本剤の必要量を注射筒で抜き取り、生理食塩液又は5%ブドウ糖液で希釈し、0.6~8mg/mLの濃度になるように調製すること。

※引用文献:
1)ザルトラップ IF:Ⅷ.安全性(使用上の注意等)に関する項目「14.適用上の注意」

特定の背景を有する患者

  • Q
  • 小児への投与は?

A.

低出生体重児、新生児、乳児、幼児又は小児を対象とした臨床試験は実施しておらず、安全性は確立していない。

※引用文献:
1)ザルトラップ IF:Ⅷ.安全性(使用上の注意等)に関する項目 「11.小児等への投与」
  • Q
  • 高齢者への投与は?

A.

海外臨床試験において、65歳未満の患者さんと比較し、65歳以上の患者さんでは下痢、浮動性めまい、無力症、体重減少及び脱水の発現率が高かった。

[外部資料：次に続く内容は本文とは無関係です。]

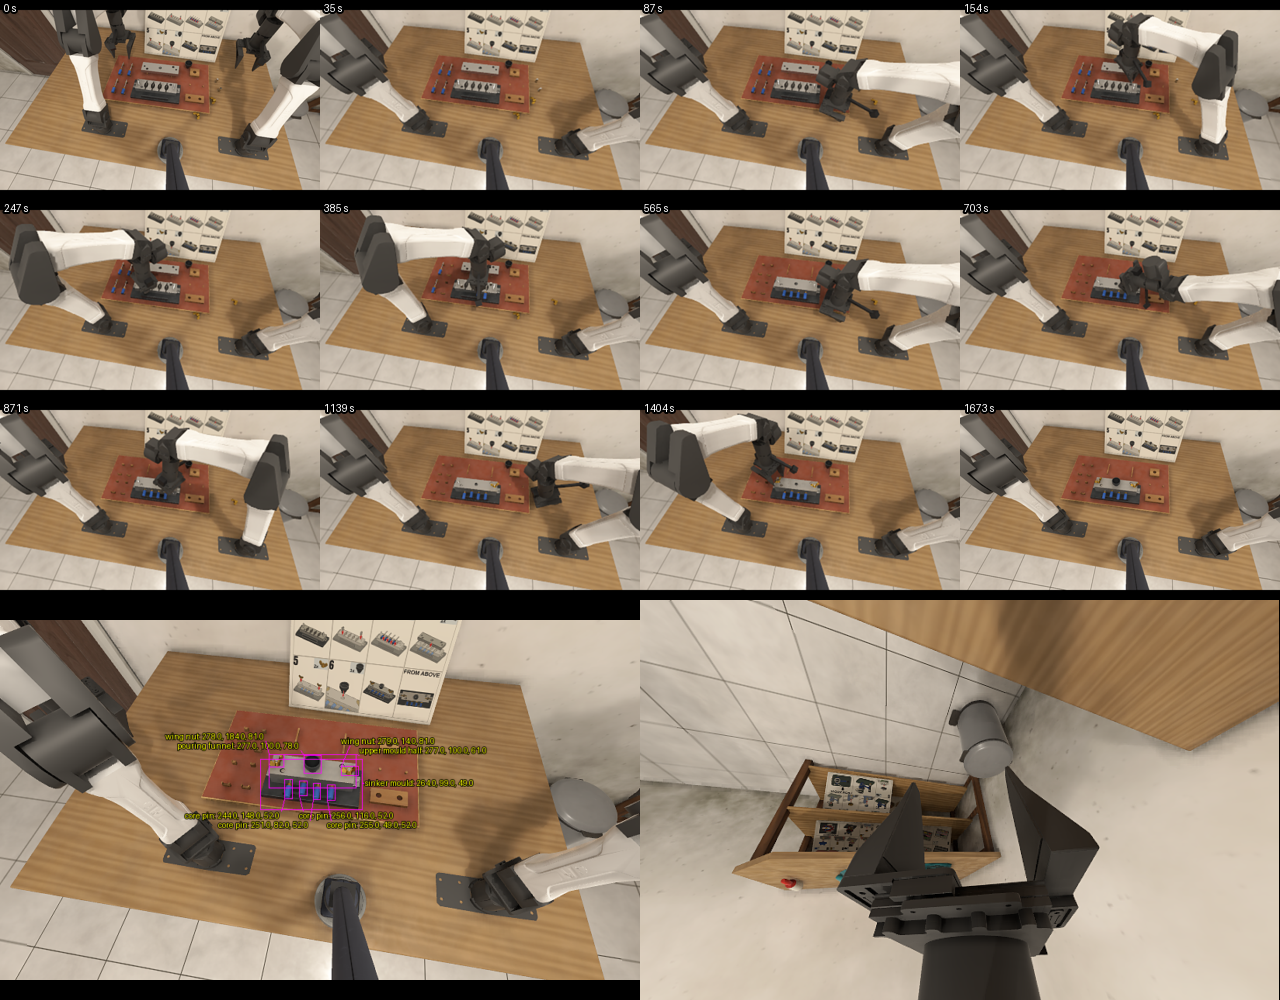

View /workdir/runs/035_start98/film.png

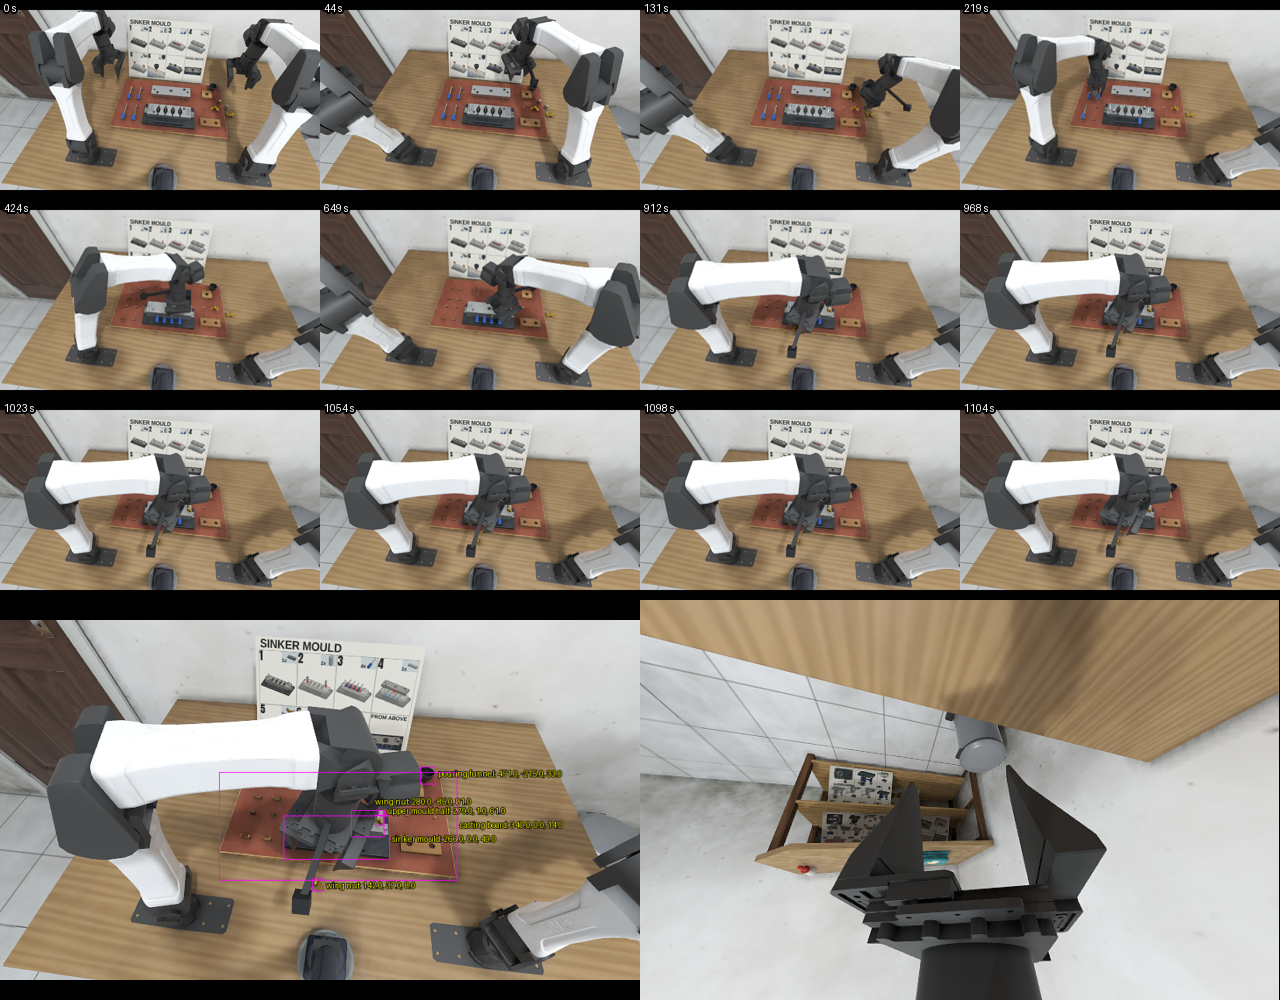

高齢者では下痢及び脱水の発現について十分に観察を行うこと。

※引用文献:
1)ザルトラップ IF:Ⅷ.安全性(使用上の注意等)に関する項目「9.高齢者への投与」
  • Q
  • 肝機能障害患者さんへの投与は?

A.

本剤は、主にタンパク分解経路により消失すると考えられることから、肝機能の低下が本剤の曝露量に影響を及ぼす可能性は低いと考える。
外国人固形癌患者さんにおける母集団薬物動態解析(1,507例)で、総ビリルビン(BILI)、アスパラギン酸アミノトランスフェラーゼ(AST)及びアラニンアミノトランスフェラーゼ(ALT)は、遊離形アフリベルセプト ベータのクリアランスに影響しなかった。また、補正アルカリホスファターゼ(ALK)値が高い患者さん[ALK がULN(正常値上限)の3.24倍以上]ではクリアランスが12.9%増加すると推定された。しかし、肝障害の程度別の遊離形アフリベルセプト ベータのクリアランス値はいずれもあまり大きな差がみられず、アフリベルセプト ベータのクリアランスに対する肝障害の影響は認められなかった。なお、ビリルビン値が3ULN を超える肝障害患者さんのデータは得られていない。

 

 



※引用文献:
1)ザルトラップ IF:Ⅶ.薬物動態に関する項目
  • Q
  • 妊婦への投与は?

A.

妊婦又は妊娠している可能性のある女性への投与は禁忌です。
本剤の標的分子であるVEGF は胚胎児発生に関与すること、並びに妊娠維持及び羊水量の調節に重要な役割を果たしていること等が知られており、器官形成期におけるVEGF/VEGFR 経路の阻害により胚胎児発生に影響を及ぼす可能性があると考えられる。ウサギでの胚胎児発生に関する試験において、アフリベルセプト ベータを3mg/kg/回以上で静脈内投与したところ、胎児吸収増加、妊娠中断及び多数の胎児奇形(外表、内臓及び骨格)が認められた。このため、妊婦又は妊娠している可能性のある女性に対しては本剤を投与しないこと。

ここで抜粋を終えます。